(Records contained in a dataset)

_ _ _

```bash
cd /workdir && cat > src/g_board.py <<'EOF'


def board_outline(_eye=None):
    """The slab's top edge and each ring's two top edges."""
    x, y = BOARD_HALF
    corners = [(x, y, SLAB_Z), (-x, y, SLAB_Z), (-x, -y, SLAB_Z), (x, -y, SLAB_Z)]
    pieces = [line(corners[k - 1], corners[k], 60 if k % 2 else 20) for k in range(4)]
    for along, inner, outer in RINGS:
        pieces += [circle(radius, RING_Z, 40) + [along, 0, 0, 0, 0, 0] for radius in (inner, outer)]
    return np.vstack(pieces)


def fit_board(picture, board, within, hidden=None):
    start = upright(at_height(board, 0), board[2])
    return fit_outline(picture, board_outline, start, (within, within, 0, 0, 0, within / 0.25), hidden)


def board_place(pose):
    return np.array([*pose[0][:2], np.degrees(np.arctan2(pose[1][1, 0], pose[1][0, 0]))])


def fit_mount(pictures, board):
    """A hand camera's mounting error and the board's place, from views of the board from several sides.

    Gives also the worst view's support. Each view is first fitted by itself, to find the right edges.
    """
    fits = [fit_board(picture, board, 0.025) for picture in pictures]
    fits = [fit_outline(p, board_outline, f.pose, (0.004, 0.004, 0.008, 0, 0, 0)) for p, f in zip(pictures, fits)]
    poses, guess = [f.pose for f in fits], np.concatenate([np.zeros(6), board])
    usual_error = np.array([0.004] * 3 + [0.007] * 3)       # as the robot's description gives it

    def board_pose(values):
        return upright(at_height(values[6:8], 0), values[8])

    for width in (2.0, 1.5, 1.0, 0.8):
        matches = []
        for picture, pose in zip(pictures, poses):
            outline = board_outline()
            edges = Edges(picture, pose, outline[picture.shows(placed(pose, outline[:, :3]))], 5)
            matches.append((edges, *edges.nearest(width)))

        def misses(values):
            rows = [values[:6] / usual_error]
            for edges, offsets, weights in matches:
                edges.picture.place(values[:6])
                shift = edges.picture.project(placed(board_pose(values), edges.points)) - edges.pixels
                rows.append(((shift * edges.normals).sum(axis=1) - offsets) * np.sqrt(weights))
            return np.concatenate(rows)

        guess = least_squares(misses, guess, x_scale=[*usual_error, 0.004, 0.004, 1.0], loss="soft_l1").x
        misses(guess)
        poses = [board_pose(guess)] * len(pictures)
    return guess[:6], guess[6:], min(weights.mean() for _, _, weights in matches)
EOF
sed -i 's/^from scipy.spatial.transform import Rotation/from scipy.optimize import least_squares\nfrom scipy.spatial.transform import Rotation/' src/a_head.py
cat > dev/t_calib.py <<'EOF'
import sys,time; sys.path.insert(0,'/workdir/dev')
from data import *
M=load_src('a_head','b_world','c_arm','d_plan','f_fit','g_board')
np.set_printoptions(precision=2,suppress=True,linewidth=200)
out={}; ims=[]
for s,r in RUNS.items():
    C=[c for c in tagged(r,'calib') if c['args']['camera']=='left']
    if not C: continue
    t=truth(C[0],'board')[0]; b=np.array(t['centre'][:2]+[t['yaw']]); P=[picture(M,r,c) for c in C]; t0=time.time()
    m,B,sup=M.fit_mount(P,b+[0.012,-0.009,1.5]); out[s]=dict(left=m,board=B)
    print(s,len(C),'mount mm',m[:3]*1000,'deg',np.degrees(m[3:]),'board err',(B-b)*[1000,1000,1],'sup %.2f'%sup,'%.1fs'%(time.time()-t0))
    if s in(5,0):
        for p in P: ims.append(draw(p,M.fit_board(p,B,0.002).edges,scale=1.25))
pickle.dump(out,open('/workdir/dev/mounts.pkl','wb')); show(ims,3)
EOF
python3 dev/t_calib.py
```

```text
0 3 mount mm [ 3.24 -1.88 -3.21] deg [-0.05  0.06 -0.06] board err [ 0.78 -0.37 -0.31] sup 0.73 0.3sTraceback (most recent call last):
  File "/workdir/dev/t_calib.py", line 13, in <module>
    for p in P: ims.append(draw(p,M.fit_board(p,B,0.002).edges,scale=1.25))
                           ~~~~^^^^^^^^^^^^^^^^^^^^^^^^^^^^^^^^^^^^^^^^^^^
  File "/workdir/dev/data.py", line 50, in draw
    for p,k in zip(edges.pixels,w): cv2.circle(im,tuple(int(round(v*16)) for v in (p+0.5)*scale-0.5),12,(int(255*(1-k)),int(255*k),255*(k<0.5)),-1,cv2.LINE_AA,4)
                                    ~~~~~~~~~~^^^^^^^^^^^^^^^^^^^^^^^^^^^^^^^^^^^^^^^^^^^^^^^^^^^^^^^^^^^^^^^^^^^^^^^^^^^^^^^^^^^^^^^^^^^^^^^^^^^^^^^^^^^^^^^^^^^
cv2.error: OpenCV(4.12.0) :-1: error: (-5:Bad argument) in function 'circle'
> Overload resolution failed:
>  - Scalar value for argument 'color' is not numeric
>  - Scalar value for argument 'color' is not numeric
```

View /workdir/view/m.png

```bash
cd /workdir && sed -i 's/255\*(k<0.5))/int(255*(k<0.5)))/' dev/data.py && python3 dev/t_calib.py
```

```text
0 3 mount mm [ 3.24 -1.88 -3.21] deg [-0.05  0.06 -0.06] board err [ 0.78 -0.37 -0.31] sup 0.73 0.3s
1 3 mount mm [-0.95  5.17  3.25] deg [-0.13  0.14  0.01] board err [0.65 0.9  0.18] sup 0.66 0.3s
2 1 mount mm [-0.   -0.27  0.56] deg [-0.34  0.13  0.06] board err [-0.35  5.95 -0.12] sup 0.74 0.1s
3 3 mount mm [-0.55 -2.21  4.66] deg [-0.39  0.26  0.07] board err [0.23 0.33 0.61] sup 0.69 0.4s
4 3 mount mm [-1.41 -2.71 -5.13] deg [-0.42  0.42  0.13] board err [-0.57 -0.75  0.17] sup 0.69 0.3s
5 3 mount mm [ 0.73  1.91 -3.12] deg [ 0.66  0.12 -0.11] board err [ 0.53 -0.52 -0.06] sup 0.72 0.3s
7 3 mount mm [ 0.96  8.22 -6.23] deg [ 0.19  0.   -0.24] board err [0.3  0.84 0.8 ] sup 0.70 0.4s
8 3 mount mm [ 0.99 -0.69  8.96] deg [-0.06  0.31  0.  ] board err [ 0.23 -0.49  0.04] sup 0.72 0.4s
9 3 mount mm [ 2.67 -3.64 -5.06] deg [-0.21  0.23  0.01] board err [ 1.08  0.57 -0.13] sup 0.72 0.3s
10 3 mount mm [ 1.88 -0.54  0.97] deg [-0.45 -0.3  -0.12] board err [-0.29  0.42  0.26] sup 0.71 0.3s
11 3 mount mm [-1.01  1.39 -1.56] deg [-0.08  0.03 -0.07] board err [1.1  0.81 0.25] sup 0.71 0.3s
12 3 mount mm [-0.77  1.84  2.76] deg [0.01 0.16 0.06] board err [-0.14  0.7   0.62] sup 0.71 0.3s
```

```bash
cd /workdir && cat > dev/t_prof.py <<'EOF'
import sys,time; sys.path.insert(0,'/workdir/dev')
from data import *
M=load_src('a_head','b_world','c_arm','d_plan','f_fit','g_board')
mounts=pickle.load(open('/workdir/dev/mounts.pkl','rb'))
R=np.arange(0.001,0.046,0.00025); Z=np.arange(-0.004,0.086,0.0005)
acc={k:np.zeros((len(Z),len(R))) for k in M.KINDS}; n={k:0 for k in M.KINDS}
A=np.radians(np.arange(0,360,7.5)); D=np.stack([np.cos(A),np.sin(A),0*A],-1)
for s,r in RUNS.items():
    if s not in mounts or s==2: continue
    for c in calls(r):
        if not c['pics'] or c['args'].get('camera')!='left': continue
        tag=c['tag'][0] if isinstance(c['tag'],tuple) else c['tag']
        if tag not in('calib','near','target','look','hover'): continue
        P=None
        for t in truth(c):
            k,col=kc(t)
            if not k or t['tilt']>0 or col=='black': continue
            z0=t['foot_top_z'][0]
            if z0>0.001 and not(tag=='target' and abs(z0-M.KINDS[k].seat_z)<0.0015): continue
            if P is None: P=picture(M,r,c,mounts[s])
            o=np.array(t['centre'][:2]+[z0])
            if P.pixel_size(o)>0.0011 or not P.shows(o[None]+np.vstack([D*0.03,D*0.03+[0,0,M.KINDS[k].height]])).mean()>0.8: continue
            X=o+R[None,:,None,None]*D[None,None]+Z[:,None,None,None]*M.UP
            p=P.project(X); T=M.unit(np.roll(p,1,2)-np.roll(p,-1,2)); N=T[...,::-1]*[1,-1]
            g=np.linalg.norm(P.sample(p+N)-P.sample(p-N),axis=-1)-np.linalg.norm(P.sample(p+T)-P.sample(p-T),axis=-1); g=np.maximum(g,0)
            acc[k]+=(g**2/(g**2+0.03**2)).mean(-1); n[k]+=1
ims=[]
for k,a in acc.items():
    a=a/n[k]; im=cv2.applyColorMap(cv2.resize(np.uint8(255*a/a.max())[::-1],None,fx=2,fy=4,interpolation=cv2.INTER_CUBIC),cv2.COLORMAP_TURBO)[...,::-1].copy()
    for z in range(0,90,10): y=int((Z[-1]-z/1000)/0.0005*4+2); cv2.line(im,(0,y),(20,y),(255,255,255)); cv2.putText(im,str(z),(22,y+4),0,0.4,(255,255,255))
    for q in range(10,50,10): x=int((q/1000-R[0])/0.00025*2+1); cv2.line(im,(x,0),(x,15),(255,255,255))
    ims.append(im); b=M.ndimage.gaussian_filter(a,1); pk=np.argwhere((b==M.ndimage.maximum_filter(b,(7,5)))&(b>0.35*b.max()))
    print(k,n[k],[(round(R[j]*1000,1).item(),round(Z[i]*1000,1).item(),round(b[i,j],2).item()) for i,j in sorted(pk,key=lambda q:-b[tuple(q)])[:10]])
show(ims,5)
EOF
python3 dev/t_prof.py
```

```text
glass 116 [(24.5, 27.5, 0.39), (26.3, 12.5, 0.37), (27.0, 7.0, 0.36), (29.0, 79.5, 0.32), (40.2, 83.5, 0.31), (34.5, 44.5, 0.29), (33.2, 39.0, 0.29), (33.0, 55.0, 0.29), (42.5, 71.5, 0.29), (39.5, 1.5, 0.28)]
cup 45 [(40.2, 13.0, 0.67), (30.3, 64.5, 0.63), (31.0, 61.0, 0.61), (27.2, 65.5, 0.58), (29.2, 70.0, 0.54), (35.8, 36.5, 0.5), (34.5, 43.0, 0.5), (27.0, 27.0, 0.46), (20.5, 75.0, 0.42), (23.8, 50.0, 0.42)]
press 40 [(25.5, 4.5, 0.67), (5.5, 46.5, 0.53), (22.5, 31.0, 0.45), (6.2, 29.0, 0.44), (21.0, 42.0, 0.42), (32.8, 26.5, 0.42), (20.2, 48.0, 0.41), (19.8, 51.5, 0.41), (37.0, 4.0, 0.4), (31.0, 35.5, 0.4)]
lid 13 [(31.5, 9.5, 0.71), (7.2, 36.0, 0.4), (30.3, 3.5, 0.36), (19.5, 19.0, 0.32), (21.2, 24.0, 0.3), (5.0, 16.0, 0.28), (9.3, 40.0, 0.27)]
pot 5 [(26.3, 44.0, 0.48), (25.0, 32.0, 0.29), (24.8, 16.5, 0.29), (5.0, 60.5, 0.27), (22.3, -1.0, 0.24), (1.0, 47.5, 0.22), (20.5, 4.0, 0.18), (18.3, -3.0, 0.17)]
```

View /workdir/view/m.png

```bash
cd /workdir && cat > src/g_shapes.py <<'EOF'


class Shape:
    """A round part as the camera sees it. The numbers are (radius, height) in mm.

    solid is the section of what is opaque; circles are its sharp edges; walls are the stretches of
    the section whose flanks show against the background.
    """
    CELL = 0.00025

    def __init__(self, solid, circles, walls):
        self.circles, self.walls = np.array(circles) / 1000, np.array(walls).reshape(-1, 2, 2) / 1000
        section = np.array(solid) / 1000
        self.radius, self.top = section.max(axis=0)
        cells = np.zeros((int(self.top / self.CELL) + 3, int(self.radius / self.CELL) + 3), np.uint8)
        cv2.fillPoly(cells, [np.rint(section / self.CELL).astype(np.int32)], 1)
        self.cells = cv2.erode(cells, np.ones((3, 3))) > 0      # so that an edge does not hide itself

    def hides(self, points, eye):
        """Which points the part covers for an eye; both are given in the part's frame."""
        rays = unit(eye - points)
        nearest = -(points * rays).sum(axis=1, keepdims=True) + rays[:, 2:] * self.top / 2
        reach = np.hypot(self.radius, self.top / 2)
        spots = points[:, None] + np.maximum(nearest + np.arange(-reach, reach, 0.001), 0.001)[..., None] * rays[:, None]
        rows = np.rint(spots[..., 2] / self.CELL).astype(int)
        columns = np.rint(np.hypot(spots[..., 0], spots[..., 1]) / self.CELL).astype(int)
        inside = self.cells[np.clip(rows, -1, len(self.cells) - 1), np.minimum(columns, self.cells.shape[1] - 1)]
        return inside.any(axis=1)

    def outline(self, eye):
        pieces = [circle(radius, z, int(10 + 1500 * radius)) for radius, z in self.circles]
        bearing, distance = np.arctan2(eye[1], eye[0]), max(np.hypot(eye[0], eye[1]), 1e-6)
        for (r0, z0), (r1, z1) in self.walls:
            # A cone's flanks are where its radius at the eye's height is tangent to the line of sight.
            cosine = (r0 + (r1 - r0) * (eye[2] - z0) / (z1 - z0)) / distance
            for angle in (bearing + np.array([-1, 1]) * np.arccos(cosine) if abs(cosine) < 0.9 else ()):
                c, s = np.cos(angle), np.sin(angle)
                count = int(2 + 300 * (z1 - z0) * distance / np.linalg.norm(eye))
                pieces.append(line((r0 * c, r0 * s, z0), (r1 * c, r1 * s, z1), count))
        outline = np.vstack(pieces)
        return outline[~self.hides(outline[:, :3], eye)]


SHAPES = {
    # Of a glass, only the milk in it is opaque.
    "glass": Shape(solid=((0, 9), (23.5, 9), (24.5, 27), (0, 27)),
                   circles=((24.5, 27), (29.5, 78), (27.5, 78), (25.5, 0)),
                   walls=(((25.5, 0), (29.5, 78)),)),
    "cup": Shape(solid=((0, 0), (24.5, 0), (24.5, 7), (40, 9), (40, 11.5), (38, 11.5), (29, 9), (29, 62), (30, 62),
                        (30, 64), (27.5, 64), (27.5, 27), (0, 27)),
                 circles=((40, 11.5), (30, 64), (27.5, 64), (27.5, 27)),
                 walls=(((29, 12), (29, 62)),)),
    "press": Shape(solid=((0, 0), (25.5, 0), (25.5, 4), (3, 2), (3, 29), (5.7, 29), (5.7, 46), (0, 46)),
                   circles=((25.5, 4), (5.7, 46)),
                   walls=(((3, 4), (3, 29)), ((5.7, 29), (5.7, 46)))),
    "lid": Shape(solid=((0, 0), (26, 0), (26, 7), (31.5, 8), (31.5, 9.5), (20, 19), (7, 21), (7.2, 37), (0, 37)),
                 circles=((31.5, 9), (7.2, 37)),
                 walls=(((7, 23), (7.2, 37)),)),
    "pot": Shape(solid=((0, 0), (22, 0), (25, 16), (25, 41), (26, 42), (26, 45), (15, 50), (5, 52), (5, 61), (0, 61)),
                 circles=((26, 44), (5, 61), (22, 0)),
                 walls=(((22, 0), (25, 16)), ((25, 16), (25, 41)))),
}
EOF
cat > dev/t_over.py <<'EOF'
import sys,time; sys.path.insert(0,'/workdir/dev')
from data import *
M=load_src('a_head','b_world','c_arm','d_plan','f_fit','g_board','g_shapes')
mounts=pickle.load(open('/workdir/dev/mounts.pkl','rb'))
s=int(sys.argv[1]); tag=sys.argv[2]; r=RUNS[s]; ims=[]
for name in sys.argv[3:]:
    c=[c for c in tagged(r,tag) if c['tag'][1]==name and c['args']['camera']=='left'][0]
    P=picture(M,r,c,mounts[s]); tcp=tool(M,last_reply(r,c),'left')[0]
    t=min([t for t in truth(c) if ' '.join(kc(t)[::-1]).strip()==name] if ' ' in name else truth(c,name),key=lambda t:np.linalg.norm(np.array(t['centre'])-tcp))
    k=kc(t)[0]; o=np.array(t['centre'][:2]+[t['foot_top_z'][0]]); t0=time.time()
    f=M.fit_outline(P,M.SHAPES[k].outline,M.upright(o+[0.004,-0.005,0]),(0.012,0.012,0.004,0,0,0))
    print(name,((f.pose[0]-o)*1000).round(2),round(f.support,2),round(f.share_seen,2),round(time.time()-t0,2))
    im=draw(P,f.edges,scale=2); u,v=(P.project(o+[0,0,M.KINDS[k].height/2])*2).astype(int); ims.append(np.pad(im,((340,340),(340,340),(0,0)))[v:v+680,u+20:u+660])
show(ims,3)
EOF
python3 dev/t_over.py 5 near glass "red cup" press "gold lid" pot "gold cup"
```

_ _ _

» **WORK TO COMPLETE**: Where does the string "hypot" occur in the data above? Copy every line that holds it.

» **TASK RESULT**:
        reach = np.hypot(self.radius, self.top / 2)
        columns = np.rint(np.hypot(spots[..., 0], spots[..., 1]) / self.CELL).astype(int)
        bearing, distance = np.arctan2(eye[1], eye[0]), max(np.hypot(eye[0], eye[1]), 1e-6)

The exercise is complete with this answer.